Весной нам с Л. А. дали по две грядки ** в огороде. Еще задолго до того мы были сильно заинтересованы какими-то таинственными приготовлениями, скрытыми от наших взоров дощатой перегородкой: оказывается, там ставили заборы для шести огородов; они примыкали к высокой крепостной стене и оканчивались саженях в трех от тюремного здания. На баржах была привезена где-то по дорогой цене купленная земля и в виде уже готовых гряд насыпана по огородам.
______________
** Аршина четыре длины, один аршин ширины каждая.

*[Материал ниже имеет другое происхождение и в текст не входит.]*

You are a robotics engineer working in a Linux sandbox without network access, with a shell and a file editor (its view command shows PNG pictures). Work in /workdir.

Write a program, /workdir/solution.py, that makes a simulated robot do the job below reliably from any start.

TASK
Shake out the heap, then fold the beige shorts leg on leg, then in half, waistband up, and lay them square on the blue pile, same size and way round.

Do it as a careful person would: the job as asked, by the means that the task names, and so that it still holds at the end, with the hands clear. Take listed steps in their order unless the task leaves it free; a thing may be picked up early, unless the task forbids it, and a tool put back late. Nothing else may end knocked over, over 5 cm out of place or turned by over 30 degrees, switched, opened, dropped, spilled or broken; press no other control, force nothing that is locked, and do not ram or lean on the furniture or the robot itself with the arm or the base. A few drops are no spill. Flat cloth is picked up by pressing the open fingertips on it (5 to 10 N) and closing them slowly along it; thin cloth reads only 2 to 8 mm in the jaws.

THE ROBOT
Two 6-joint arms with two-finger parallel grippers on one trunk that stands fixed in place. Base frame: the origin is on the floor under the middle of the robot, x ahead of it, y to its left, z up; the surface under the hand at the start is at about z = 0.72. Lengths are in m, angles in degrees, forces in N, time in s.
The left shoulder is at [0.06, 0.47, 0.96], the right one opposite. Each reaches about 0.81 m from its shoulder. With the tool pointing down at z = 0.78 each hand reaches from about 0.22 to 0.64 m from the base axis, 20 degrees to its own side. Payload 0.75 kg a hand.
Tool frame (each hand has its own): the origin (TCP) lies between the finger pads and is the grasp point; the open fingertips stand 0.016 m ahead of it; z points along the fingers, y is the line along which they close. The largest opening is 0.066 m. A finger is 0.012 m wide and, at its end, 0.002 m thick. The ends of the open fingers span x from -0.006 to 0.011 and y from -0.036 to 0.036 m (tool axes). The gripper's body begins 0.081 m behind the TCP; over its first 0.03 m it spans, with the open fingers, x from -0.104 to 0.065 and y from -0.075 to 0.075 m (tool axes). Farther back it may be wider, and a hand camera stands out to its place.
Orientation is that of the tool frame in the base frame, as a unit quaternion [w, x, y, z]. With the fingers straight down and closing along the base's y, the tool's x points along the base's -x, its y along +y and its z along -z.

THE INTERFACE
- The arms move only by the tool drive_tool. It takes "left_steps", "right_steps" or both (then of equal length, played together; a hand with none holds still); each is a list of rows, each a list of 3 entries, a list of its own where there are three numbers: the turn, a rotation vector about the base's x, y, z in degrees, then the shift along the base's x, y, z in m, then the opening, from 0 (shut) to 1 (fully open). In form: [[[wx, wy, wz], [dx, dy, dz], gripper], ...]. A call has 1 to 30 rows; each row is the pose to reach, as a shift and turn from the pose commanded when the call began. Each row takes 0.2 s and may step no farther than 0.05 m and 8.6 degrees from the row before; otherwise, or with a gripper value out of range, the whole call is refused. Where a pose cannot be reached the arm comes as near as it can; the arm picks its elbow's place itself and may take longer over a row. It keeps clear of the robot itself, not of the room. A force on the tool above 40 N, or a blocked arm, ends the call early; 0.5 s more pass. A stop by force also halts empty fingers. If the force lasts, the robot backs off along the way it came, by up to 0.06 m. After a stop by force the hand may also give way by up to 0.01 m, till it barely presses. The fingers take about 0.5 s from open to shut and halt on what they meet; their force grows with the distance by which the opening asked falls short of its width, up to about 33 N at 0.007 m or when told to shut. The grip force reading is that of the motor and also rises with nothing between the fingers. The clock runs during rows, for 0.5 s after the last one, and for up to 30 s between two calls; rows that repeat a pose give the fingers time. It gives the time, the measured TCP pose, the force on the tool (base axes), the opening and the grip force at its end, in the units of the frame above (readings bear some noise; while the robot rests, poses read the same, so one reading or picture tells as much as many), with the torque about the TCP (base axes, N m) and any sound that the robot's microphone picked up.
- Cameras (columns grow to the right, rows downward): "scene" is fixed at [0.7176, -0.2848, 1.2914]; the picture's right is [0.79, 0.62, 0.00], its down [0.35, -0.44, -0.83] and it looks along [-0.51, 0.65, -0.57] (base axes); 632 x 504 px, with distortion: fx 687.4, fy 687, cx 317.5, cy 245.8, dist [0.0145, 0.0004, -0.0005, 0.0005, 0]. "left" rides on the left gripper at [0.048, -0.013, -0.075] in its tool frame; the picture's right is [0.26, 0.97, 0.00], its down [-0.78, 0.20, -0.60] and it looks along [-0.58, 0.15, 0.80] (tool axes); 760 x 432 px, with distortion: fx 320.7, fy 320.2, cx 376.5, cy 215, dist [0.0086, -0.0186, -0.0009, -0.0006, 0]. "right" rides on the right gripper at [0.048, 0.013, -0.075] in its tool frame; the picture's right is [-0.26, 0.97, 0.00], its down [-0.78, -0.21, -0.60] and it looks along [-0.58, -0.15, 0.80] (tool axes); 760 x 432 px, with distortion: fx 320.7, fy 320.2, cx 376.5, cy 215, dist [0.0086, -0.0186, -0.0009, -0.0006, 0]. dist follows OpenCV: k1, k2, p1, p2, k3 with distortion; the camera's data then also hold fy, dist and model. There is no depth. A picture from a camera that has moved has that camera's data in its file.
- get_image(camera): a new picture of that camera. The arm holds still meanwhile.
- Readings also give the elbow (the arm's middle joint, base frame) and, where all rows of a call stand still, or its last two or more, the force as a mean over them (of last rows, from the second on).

Наш огород представлял собой небольшое, продолговатое, очень невзрачное местечко, почти совсем лишенное лучей солнца. С одной стороны каменная стена, с трех остальных - 3 1/2-аршинный дощатый забор: {28} откуда-нибудь да всегда падает тень! Однако и этот колодезь показался нам раем. Тут была земля, настоящая земля, земля полей и деревень, черная, рыхлая и прохладная. До этого мы видели в своей тесной ограде только бесплодный пустырь, плотно убитую каменистую почву, на которой не пробивалась ни одна травка. Это было устроено, конечно, для облегчения надзора, чтобы мы не завели друг с другом письменных сношений, скрывая письма среди какой-нибудь зелени. В 1886 году в эти дворики летом с берегов реки привезли песку и положили по деревянной лопате. "Для моциона", - сказал смотритель. Предполагалось этой лопатой перебрасывать песок с одного места на другое и этим целесообразным способом укреплять силы заключенных. Действительно, кто не имел огорода (а его дали весьма немногим), чтобы как-нибудь убить время, бросал этот песок; но потом это страшно надоело, и мы называли это занятие работами национальных мастерских во Франции 1848 года11.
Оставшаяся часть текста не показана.